A tighter binding of the 3' end of the AZTMP-terminated primer suggests that repair accounts at least in part for AZT resistance, and argues against any other enzyme than RT itself to mediate this process. In this model, AZTTP would be discriminated against modestly by RT, 1-4-fold (14, 15) to 6-fold.2 Removal of the terminal 3'-AZTMP would provide RT with another chance to incorporate dTMP. Since RT does not have an inherent 3' to 5' exonuclease activity, pyrophosphorolysis, the reversal of nucleotide polymerization, must account for the removal of AZTMP. For wild-type RT, the rate constant for pyrophosphorolytic excision of AZTMP from the 3'-primer terminus is comparable to the rate constant for dissociation (18). Consequently, Reardon (18) has pointed out that millimolar concentrations of intracellular inorganic pyrophosphate would be required for pyrophosphorolytic repair of AZTMP-terminated DNA. Thus, a lower off-rate constant of RT from the 3'-AZTMP terminated primer should increase the likelihood of repair at lower concentrations of pyrophosphate. This is precisely what we observe; the presence of the four mutations decreases koff 25-fold for AZT-resistant RT relative to wild-type RT on AZTMP-terminated primer/DNA templates. Thus, enhanced repair of the AZTMP-terminated DNA chain through an increased stability of the RT/3'-AZTMP primer/template complex and pyrophosphorolysis is an attractive possibility.

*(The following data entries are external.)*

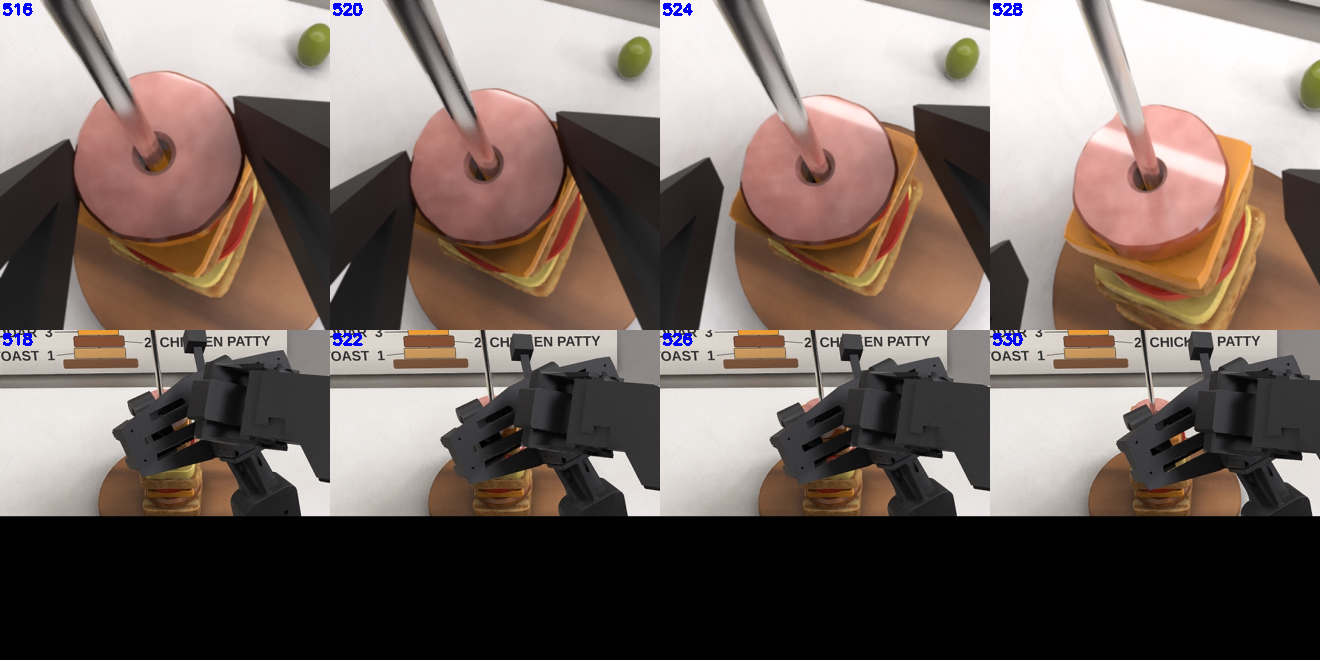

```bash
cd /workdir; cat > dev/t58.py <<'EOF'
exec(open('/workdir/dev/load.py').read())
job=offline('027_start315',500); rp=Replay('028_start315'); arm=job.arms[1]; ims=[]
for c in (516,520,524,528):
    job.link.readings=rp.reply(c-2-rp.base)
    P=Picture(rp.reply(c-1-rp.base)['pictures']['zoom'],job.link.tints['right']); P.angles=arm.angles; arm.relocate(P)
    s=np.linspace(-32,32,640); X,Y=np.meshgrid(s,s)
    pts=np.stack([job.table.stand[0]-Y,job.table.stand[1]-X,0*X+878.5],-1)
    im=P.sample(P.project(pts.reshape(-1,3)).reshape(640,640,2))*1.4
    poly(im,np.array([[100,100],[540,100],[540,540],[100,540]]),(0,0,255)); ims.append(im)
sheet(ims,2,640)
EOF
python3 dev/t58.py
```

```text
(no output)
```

Finally, this model of AZT resistance makes several predictions that are fully consistent with existing data regarding HIV-1 chemotherapy. First, pyrophosphorolysis must infer a certain degree of AZT resistance to wild-type RT. This conclusion is consistent with the failure of AZTTP to block completely HIV-1 replication. AZTTP and dTTP are equally good substrates for RT, and AZTTP is present at the micromolar level in the cell (19). Hence, even if dTTP is in excess over AZTTP, an exceedingly small quantity of replicating HIV-1 genomes should avoid premature AZTMP termination during the >4000 events of insertion of a thymine opposite to a template adenine (17). Yet, viral load hardly decreases (<1 log10) after initiation of AZT therapy and then quickly return to its original value prior to the appearance of the first AZT resistance mutations (34). Thus, one can conclude that wild-type HIV-1 has a natural resistance to AZT and that this resistance is not accounted solely by nucleotide selection at the RT active site.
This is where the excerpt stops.